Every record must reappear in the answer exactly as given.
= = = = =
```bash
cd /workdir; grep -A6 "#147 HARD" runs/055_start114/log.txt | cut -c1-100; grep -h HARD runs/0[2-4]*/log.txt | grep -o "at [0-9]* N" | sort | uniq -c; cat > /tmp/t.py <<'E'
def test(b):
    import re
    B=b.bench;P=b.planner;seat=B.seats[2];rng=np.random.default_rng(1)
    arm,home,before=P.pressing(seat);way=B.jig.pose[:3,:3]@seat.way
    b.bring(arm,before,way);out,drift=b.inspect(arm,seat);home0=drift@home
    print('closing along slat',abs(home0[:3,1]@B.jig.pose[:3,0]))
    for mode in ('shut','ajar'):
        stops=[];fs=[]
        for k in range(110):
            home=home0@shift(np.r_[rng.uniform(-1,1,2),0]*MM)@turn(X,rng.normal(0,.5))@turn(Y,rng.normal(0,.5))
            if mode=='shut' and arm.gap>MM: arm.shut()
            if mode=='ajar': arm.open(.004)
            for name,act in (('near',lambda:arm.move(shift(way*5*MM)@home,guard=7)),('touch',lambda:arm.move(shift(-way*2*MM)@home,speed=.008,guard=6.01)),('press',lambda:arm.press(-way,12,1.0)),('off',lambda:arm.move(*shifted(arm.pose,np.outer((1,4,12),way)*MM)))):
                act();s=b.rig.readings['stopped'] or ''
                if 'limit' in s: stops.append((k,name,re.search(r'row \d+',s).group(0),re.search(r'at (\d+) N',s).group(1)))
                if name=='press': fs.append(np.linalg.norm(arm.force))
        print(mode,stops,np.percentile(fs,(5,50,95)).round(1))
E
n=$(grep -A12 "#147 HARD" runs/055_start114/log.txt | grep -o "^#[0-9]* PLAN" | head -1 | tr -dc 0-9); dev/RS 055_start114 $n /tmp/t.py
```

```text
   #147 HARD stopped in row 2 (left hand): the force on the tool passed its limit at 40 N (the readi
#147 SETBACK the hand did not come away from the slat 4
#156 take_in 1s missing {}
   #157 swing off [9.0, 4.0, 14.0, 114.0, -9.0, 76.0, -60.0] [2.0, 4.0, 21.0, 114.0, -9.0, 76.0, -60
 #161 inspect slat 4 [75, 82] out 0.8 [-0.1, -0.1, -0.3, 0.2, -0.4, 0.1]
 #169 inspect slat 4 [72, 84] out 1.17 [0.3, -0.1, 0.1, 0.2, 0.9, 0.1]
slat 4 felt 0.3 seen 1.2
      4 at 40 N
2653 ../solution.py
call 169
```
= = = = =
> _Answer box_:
```bash
cd /workdir; grep -A6 "#147 HARD" runs/055_start114/log.txt | cut -c1-100; grep -h HARD runs/0[2-4]*/log.txt | grep -o "at [0-9]* N" | sort | uniq -c; cat > /tmp/t.py <<'E'
def test(b):
    import re
    B=b.bench;P=b.planner;seat=B.seats[2];rng=np.random.default_rng(1)
    arm,home,before=P.pressing(seat);way=B.jig.pose[:3,:3]@seat.way
    b.bring(arm,before,way);out,drift=b.inspect(arm,seat);home0=drift@home
    print('closing along slat',abs(home0[:3,1]@B.jig.pose[:3,0]))
    for mode in ('shut','ajar'):
        stops=[];fs=[]
        for k in range(110):
            home=home0@shift(np.r_[rng.uniform(-1,1,2),0]*MM)@turn(X,rng.normal(0,.5))@turn(Y,rng.normal(0,.5))
            if mode=='shut' and arm.gap>MM: arm.shut()
            if mode=='ajar': arm.open(.004)
            for name,act in (('near',lambda:arm.move(shift(way*5*MM)@home,guard=7)),('touch',lambda:arm.move(shift(-way*2*MM)@home,speed=.008,guard=6.01)),('press',lambda:arm.press(-way,12,1.0)),('off',lambda:arm.move(*shifted(arm.pose,np.outer((1,4,12),way)*MM)))):
                act();s=b.rig.readings['stopped'] or ''
                if 'limit' in s: stops.append((k,name,re.search(r'row \d+',s).group(0),re.search(r'at (\d+) N',s).group(1)))
                if name=='press': fs.append(np.linalg.norm(arm.force))
        print(mode,stops,np.percentile(fs,(5,50,95)).round(1))
E
n=$(grep -A12 "#147 HARD" runs/055_start114/log.txt | grep -o "^#[0-9]* PLAN" | head -1 | tr -dc 0-9); dev/RS 055_start114 $n /tmp/t.py
```

```text
   #147 HARD stopped in row 2 (left hand): the force on the tool passed its limit at 40 N (the readi
#147 SETBACK the hand did not come away from the slat 4
#156 take_in 1s missing {}
   #157 swing off [9.0, 4.0, 14.0, 114.0, -9.0, 76.0, -60.0] [2.0, 4.0, 21.0, 114.0, -9.0, 76.0, -60
 #161 inspect slat 4 [75, 82] out 0.8 [-0.1, -0.1, -0.3, 0.2, -0.4, 0.1]
 #169 inspect slat 4 [72, 84] out 1.17 [0.3, -0.1, 0.1, 0.2, 0.9, 0.1]
slat 4 felt 0.3 seen 1.2
      4 at 40 N
2653 ../solution.py
call 169
```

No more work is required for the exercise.